Staff members’ perspectives
It is usually helpful to include staff members in the budgeting process or at least to make them aware of its progress. They might have useful ideas on the need for new equipment or additional staffing. They could perform some of the work associated with budgeting, such as pricing equipment being considered for purchase and determining the need for various optional instrument features. Inclusion in the budgeting process can make them feel part of the team and may improve morale.
Sales representatives and members of lab service groups can ask customers to describe problems they need solved and to estimate their tech service needs for the coming year. Feedback can be used to help determine needed funding for the coming year.
Internal customers of the laboratory often make recommendations concerning the laboratory spending required to meet their goals, and then review the budget.

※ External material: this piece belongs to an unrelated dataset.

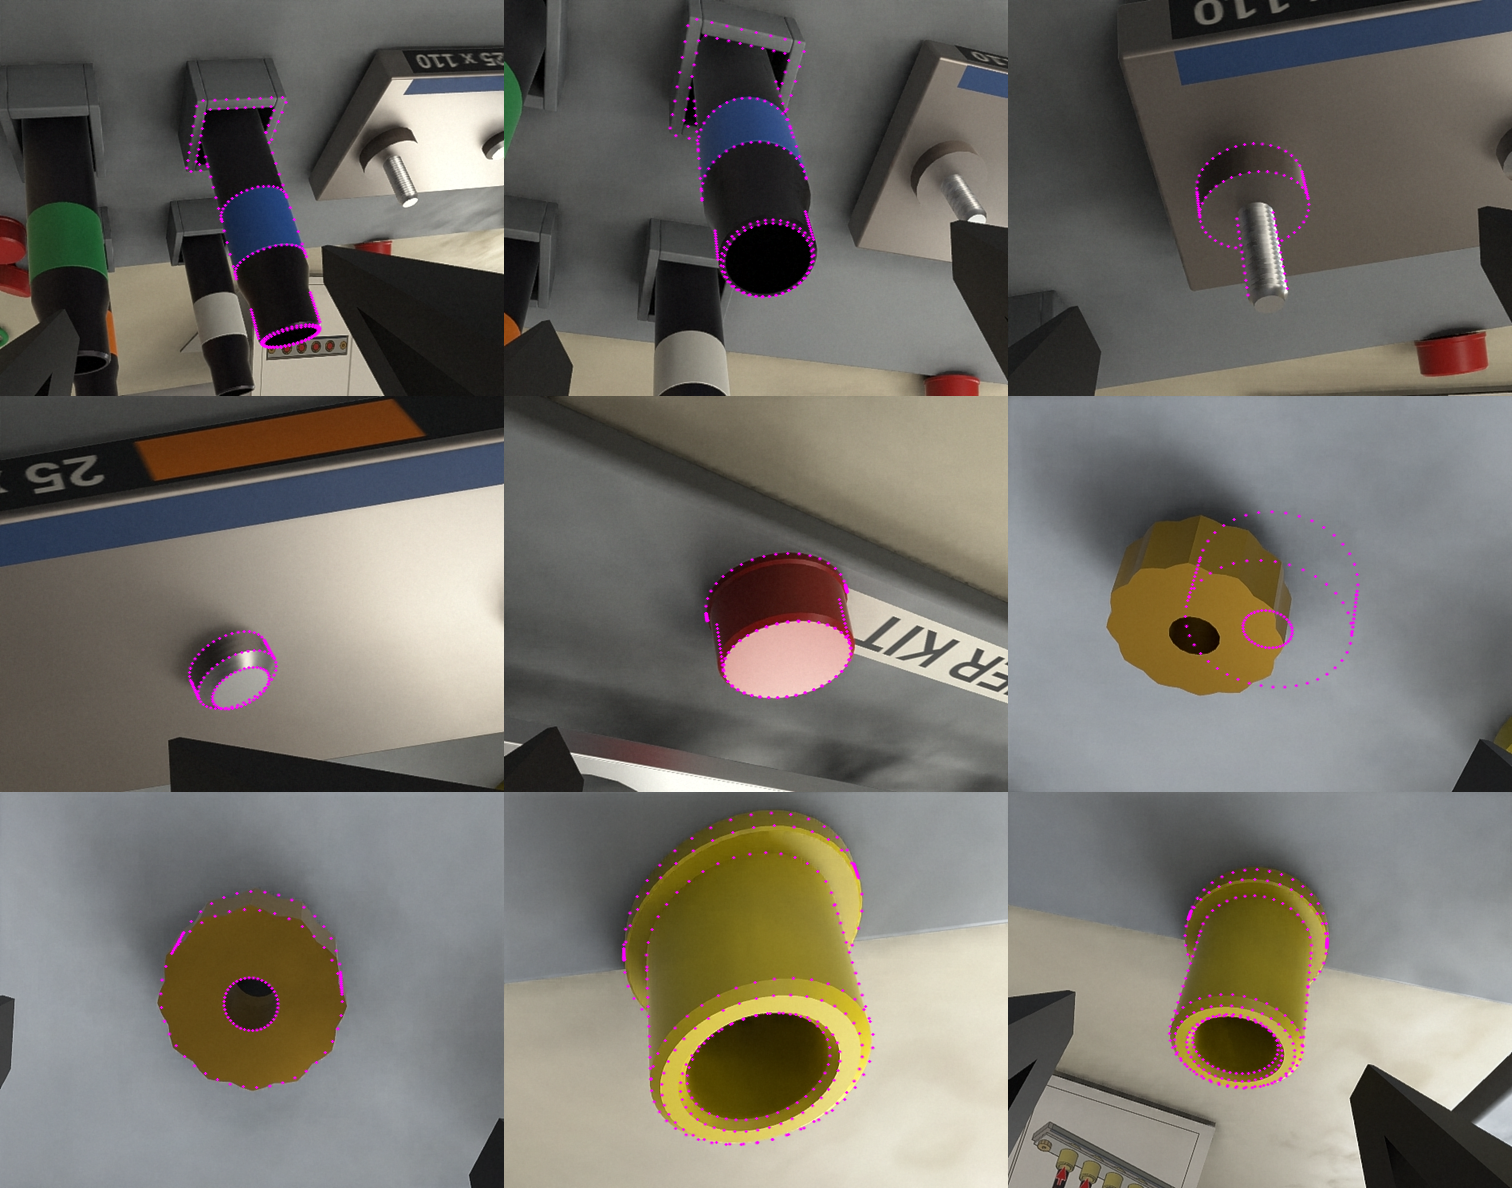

These customers include operating divisions of the company, such as sales and marketing groups, developmental products groups, and production plant personnel.
The final stages
Once all the required input is collected, all the proposed projects—research, development, plant support and technical support—can be grouped into three categories: essential, nice to do, and do only after the first two categories are budgeted. Then, based on these work estimates, lab managers can draw up and submit a budget. This approach is effective in funding an RD&T (Research, Development & Technology Transfer) program
focused on customer needs. It also helps lab managers develop fallback positions. Should higher-level managers require budget cuts, lab managers can delete some of the third-category projects (to be funded only after the first two categories are funded) from the budget. This can eliminate tedious, sometimes acrimonious budget disagreements with higher-level managers.
Typically budgets are then reviewed by higher-level managers. Committees of senior managers at a laboratory may review the overall laboratory budget before it is sent to high-level research managers and personnel in the office of the organization’s chief financial officer (CFO). The CFO’s office in large companies typically includes financial analysts who specialize in creating and managing budgets.